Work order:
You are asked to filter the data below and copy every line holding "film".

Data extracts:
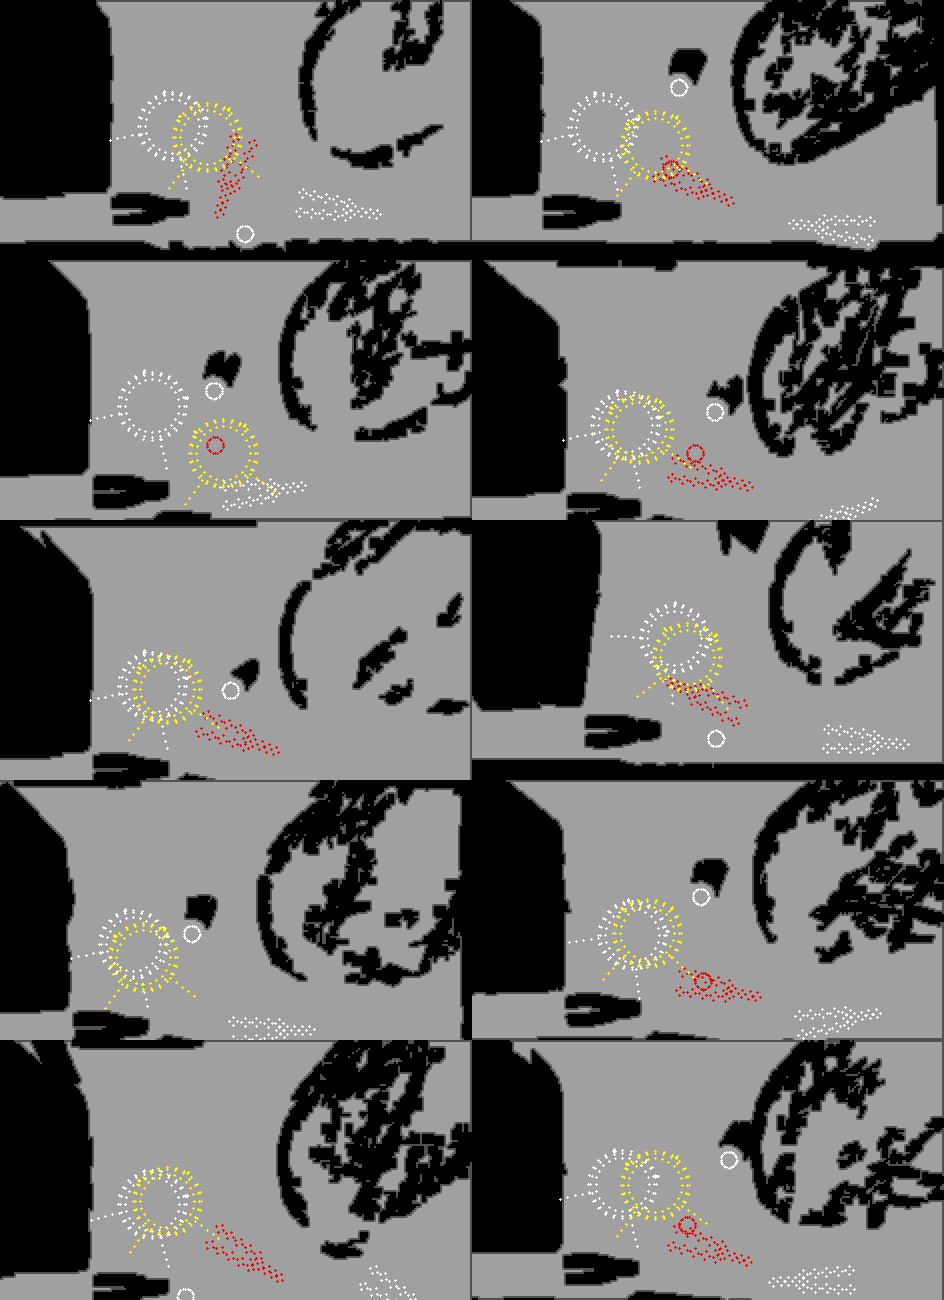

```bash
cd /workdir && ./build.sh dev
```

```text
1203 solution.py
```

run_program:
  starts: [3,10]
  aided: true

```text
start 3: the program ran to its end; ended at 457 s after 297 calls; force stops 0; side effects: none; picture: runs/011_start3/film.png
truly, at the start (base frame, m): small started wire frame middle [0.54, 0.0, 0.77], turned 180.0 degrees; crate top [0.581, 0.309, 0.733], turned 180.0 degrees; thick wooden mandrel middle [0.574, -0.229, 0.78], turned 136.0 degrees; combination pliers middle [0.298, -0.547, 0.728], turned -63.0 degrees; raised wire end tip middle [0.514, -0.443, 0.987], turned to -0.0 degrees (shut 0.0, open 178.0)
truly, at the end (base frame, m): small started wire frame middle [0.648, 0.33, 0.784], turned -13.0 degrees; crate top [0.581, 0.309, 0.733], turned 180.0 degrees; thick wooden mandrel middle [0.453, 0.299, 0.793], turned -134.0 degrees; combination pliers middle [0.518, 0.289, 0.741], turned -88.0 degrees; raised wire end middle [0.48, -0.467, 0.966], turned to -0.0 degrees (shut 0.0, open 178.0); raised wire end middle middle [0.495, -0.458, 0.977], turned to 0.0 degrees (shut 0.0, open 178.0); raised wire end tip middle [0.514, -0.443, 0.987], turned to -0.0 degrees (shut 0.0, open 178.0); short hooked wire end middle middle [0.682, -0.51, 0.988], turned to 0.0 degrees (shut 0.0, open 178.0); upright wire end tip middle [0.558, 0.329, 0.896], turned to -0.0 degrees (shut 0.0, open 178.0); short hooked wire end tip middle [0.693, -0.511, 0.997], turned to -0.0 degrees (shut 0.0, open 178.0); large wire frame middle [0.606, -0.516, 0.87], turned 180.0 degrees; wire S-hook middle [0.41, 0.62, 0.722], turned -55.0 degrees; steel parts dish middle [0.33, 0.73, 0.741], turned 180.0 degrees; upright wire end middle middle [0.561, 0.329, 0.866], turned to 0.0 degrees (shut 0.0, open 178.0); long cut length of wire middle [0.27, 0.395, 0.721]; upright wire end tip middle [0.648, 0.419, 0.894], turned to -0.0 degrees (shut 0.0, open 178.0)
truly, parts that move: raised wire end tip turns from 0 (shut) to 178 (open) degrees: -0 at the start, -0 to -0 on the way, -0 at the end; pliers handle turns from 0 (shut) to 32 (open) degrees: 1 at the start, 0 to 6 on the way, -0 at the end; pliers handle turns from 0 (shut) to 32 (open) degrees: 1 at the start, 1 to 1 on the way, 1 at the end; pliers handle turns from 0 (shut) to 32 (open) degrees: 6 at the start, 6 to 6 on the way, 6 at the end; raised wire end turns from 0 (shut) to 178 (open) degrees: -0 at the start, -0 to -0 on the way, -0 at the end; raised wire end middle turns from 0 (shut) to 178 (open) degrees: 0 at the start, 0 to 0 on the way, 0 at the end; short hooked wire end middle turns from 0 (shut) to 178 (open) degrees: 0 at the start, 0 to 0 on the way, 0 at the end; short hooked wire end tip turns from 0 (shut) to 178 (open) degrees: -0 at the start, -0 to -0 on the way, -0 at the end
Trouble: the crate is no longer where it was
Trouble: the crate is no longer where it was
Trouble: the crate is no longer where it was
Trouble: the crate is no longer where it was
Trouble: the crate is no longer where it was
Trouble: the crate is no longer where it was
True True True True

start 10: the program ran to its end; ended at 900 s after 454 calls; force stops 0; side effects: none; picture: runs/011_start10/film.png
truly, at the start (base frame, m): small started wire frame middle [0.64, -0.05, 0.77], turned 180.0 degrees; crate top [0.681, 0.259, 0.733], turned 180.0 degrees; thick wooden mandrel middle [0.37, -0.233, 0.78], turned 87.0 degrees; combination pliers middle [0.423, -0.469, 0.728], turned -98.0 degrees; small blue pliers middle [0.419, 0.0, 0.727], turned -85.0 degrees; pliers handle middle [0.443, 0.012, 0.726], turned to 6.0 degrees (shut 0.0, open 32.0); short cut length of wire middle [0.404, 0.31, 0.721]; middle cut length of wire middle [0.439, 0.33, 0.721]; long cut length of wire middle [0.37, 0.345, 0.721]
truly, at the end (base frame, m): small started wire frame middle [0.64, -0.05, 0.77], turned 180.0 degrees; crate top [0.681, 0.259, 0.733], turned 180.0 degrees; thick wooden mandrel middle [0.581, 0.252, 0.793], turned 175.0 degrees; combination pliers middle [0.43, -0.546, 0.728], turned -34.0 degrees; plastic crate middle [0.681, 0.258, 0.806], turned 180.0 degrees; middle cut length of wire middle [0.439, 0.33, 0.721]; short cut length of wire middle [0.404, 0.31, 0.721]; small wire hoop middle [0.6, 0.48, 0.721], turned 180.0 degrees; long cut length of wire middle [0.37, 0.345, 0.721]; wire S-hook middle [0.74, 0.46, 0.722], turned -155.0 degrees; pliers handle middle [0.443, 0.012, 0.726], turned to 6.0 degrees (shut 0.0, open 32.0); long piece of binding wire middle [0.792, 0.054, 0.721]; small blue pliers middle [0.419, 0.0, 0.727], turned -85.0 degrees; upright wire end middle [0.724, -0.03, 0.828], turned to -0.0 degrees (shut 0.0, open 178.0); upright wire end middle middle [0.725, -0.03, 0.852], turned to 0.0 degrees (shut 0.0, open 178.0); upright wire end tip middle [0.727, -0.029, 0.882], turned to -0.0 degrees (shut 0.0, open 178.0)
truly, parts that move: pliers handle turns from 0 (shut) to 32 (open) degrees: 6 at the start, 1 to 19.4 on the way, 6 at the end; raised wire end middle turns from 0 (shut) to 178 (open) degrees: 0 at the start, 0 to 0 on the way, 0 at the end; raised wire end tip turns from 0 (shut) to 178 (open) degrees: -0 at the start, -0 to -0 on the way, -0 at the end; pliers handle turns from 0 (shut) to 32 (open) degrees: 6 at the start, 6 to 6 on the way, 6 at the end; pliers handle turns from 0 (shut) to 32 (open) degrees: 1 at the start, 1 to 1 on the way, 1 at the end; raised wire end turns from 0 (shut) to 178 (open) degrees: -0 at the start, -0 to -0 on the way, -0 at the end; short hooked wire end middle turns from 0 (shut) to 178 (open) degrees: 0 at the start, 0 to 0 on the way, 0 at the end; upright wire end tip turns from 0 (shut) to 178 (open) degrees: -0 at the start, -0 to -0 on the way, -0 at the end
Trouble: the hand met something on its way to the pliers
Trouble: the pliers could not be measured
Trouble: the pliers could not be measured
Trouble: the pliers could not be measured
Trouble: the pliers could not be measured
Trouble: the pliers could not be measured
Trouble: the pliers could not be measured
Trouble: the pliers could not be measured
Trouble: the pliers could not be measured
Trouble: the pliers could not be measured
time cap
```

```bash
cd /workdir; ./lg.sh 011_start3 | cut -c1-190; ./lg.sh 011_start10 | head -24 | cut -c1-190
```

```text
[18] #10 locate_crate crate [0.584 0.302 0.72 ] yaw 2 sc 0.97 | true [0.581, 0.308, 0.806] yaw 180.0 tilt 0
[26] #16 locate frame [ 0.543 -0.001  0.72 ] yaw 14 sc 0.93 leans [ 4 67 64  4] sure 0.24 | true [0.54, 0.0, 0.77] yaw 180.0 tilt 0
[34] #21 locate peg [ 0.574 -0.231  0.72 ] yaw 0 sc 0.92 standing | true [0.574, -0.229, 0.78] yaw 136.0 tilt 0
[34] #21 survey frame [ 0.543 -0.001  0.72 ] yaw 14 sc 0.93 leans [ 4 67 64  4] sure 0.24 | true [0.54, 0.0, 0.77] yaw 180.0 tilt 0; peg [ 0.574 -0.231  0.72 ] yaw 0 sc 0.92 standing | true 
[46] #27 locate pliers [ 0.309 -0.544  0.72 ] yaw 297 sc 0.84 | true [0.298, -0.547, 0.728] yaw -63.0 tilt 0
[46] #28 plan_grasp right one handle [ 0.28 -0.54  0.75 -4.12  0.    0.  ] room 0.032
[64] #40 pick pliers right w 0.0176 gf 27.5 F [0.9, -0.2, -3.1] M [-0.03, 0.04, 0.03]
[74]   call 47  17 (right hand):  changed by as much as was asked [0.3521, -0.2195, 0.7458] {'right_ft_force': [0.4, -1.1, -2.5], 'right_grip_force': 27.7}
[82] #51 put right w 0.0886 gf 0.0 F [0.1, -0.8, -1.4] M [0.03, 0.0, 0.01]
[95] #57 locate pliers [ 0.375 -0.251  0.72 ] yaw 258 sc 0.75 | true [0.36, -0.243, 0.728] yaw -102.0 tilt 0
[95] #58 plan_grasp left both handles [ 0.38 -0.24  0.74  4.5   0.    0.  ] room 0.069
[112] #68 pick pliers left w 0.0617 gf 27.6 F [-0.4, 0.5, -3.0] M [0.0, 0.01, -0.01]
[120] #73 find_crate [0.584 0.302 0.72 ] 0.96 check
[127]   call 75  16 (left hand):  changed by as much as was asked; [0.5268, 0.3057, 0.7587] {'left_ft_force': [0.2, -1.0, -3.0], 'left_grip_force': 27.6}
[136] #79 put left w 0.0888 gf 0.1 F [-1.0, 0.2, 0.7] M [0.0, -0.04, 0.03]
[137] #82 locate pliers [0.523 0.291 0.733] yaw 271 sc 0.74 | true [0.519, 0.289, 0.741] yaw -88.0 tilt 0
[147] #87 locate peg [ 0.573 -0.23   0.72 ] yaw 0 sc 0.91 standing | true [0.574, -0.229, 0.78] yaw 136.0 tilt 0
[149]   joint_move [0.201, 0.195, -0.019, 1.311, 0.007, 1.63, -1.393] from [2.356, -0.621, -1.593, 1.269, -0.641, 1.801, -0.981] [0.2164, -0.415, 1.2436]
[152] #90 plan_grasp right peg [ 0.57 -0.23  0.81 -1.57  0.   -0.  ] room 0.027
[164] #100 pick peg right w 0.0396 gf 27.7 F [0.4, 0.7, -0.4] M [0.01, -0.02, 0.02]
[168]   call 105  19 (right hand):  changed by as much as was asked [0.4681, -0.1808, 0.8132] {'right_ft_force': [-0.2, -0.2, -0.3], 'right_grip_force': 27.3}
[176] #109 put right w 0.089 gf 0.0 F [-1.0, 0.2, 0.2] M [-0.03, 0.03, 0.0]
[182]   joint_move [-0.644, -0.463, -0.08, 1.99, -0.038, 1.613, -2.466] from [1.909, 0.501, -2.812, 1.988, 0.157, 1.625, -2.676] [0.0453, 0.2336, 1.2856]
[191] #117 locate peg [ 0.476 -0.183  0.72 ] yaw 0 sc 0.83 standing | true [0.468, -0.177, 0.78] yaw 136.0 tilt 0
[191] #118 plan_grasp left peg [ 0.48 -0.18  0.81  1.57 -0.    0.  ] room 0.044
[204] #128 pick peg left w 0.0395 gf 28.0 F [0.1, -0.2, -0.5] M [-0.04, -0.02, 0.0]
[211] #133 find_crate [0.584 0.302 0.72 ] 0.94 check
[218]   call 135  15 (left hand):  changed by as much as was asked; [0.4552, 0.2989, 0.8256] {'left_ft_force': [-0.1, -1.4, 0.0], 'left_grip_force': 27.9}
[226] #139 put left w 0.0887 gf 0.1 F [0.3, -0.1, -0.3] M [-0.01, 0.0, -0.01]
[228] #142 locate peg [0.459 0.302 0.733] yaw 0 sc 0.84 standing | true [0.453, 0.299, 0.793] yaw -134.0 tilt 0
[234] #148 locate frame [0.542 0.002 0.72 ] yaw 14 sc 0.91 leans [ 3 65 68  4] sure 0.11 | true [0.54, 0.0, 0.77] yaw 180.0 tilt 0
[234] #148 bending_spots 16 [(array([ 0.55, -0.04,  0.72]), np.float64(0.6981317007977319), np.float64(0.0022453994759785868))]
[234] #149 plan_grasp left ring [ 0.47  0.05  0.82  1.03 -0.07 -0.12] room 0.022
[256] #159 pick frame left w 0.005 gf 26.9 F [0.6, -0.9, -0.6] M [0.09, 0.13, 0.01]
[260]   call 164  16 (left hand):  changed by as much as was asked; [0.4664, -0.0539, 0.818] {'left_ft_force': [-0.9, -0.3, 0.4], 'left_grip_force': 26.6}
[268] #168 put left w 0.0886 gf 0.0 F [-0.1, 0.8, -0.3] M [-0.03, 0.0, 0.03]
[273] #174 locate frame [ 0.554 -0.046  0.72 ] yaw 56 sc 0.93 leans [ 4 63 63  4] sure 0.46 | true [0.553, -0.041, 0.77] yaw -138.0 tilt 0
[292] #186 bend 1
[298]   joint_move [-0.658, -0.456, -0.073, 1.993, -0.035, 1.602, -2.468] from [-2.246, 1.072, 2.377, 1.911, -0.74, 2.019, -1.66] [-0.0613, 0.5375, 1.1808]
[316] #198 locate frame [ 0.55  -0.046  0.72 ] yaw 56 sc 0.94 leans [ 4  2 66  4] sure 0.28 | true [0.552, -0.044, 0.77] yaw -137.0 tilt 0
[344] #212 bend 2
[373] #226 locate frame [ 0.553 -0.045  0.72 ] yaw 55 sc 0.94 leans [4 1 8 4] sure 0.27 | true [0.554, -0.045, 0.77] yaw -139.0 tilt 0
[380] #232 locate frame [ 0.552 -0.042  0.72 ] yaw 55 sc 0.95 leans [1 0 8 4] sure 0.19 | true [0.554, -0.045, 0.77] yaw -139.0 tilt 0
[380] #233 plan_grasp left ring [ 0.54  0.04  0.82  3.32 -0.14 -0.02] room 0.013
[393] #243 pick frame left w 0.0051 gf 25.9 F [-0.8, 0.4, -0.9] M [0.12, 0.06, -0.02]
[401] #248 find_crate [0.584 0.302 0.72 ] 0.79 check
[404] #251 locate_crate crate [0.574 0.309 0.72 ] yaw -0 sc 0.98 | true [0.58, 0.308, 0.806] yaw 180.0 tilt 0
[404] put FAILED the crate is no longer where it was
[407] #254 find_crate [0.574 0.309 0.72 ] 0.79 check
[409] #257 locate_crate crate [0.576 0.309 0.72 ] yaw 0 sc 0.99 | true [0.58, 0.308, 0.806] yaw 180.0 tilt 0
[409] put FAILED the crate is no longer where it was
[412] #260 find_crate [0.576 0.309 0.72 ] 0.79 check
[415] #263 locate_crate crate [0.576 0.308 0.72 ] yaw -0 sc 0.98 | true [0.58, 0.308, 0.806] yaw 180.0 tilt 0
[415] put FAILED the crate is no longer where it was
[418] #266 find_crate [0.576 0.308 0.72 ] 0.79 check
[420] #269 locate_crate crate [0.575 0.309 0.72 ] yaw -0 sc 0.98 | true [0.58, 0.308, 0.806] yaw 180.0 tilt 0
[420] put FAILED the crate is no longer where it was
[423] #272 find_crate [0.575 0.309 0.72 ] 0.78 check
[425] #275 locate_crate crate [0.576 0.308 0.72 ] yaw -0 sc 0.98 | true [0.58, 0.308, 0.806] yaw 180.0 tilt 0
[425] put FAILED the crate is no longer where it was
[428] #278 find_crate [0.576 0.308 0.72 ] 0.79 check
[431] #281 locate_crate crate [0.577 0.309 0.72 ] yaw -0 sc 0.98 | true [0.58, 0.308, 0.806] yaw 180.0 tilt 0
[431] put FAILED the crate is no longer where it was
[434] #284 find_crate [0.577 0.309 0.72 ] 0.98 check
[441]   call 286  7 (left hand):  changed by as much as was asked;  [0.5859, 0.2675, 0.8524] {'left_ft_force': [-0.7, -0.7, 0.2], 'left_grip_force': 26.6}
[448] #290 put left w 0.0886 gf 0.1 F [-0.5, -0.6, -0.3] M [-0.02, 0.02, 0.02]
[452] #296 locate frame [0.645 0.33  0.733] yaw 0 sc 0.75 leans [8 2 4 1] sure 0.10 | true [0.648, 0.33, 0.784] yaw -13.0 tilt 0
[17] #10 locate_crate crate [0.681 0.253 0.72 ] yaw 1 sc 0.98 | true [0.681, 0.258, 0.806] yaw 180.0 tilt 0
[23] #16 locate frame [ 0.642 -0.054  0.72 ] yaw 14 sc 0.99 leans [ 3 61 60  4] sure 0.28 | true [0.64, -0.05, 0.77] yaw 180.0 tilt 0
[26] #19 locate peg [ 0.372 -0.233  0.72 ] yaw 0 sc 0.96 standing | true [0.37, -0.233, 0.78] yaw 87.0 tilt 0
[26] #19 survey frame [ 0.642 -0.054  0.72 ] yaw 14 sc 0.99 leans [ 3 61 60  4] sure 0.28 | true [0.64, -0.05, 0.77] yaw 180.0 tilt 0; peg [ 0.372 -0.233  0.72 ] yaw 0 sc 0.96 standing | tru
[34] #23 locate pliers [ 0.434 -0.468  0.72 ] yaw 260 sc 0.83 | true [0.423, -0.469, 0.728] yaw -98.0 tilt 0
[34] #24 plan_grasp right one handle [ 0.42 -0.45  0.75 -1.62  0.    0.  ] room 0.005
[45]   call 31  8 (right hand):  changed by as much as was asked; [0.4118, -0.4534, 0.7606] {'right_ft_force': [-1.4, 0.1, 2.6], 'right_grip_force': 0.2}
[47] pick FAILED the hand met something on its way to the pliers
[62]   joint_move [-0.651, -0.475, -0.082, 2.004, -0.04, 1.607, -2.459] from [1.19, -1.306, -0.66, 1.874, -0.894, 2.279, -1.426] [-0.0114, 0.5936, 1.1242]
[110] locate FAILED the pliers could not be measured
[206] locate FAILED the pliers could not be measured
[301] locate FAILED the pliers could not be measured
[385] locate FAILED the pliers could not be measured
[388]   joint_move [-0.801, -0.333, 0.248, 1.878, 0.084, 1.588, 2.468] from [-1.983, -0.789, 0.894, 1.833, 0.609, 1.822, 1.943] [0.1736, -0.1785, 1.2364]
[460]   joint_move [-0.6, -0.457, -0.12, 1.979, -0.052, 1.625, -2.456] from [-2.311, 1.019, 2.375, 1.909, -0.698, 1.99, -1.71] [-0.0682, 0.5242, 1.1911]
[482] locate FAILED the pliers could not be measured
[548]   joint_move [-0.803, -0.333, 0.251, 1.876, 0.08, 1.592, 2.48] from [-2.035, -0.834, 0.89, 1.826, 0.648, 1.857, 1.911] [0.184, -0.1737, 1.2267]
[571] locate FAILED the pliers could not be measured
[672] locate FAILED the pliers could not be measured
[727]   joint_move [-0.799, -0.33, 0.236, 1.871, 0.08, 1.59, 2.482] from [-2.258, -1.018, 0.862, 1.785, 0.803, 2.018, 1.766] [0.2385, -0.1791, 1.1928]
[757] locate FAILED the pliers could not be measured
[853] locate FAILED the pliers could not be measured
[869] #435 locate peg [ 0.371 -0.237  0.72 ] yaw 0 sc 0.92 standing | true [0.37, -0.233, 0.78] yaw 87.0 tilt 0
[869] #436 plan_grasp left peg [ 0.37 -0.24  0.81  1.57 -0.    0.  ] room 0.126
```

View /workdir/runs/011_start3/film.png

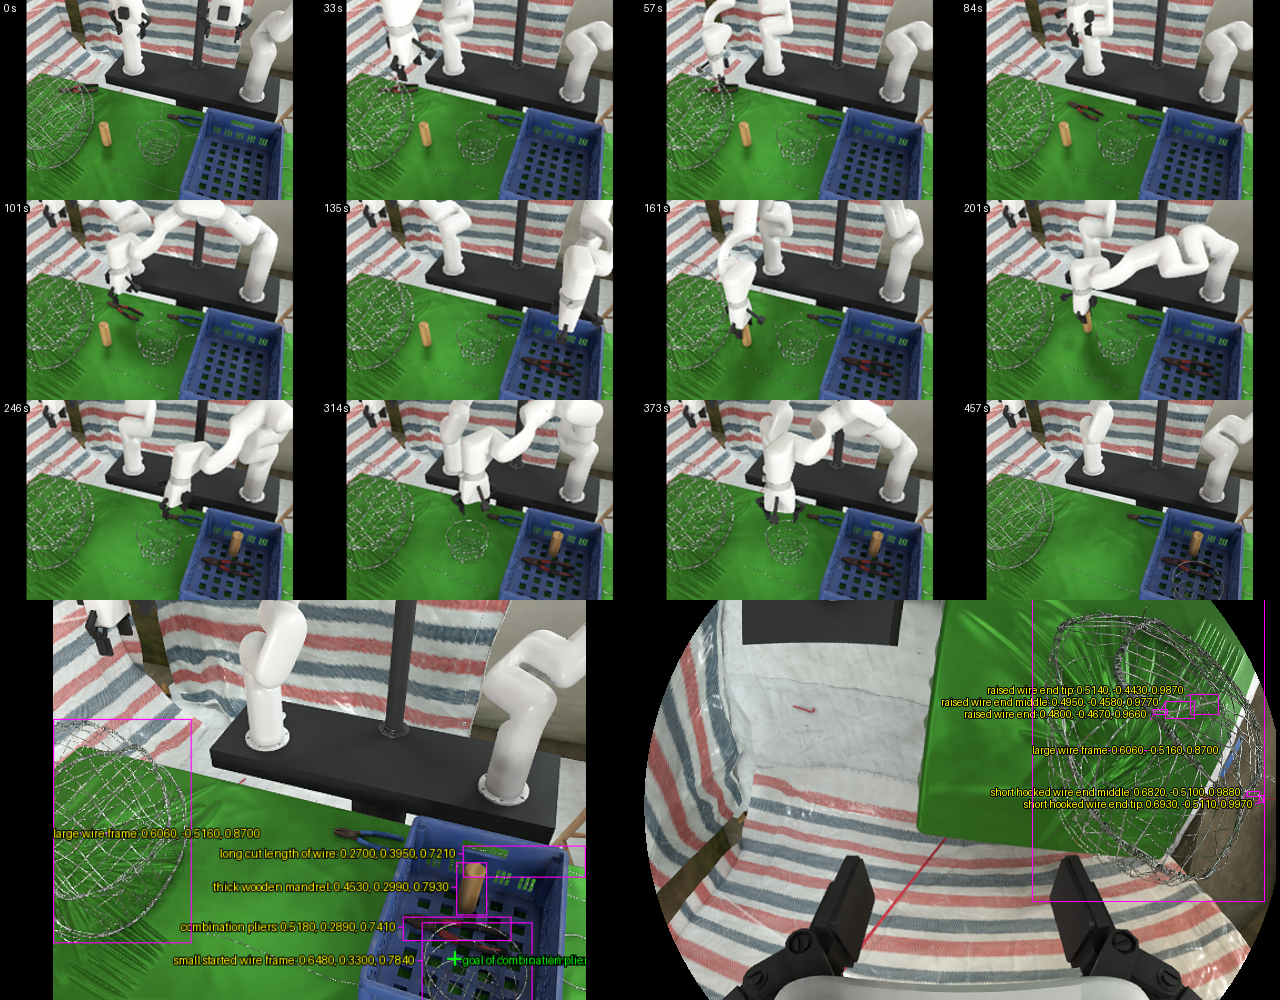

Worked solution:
start 3: the program ran to its end; ended at 457 s after 297 calls; force stops 0; side effects: none; picture: runs/011_start3/film.png
start 10: the program ran to its end; ended at 900 s after 454 calls; force stops 0; side effects: none; picture: runs/011_start10/film.png
View /workdir/runs/011_start3/film.png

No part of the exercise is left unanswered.